インドネシアはASEAN最大の人口を抱え、資源・エネルギー、消費財、製造業など幅広い分野で成長企業が存在する市場です。一方で、外資規制や許認可制度が業種ごとに細かく定められており、買収を検討する際には以下のような論点を早い段階で確認しておく必要があります。

外資規制(ポジティブリスト/ネガティブリスト)

インドネシアでは、業種ごとに外資出資比率の上限や条件を定める制度が運用されています。
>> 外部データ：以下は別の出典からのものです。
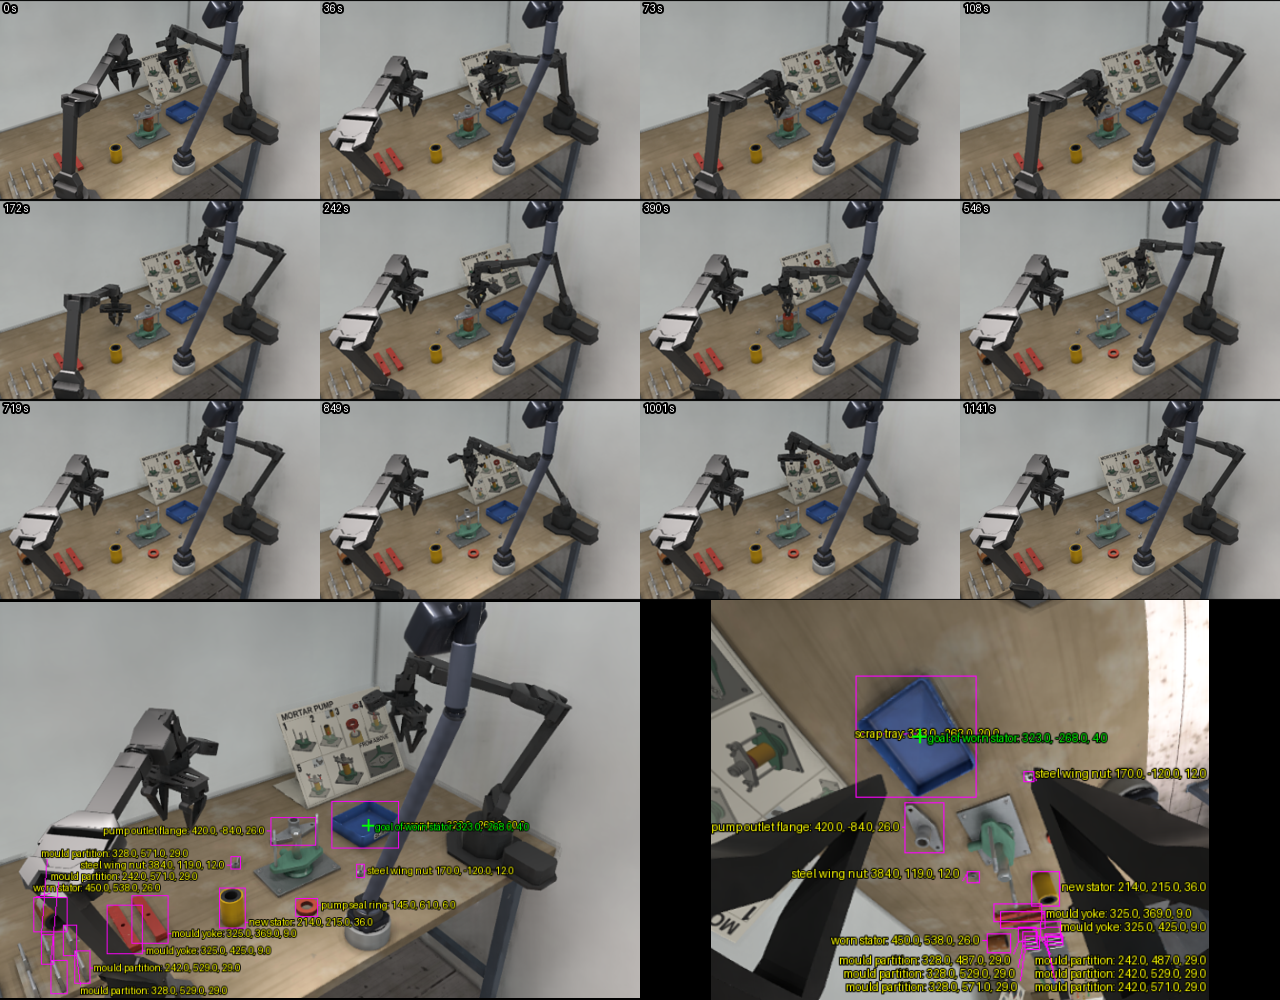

対象業種によっては外資100%出資が認められない場合や、現地パートナーとの合弁が求められる場合があるため、買収対象事業がどの業種分類に該当するかを早期に確認することが重要です。制度は改定されることがあるため、必ず現地の専門家に最新の運用状況を確認してください。

許認可の承継可否

事業運営に必要な許認可(営業許可、環境許認可、業種特有のライセンスなど)が、株式譲渡・事業譲渡のどちらの形態でも問題なく承継されるかを確認する必要があります。許認可によっては名義変更手続きが必要な場合や、再取得が必要な場合もあります。

現地株主・パートナーとの関係

対象企業に現地の少数株主やパートナーが存在する場合、株主間契約の内容、少数株主の権利、将来の株式買い増しに関する取り決めなどを確認します。現地オーナーとの信頼関係が事業運営に大きく影響するため、財務情報だけでなく、経営者・株主との対話を重視することが望まれます。

雇用・労務

インドネシアの労働法制は従業員保護の観点から一定の規律があり、解雇や労働条件の変更には手続き上の制約があります。買収後の組織再編を想定している場合は、労務DDを通じて雇用契約の内容や労使関係の状況を事前に把握しておくことが重要です。

税務

法人税、付加価値税(VAT)に加え、移転価格税制や源泉徴収など、クロスボーダー取引特有の税務論点が発生します。買収スキーム(株式譲渡か資産譲渡か)によって税務上の取り扱いが異なるため、税務専門家を交えたスキーム検討が欠かせません。

まとめ

インドネシアM&Aでは、外資規制・許認可・雇用・税務など、確認すべき論点が多岐にわたります。初期の案件検討段階から現地専門家と連携し、想定される論点を早めに洗い出しておくことで、後工程でのスケジュール遅延やディールブレイクのリスクを抑えることができます。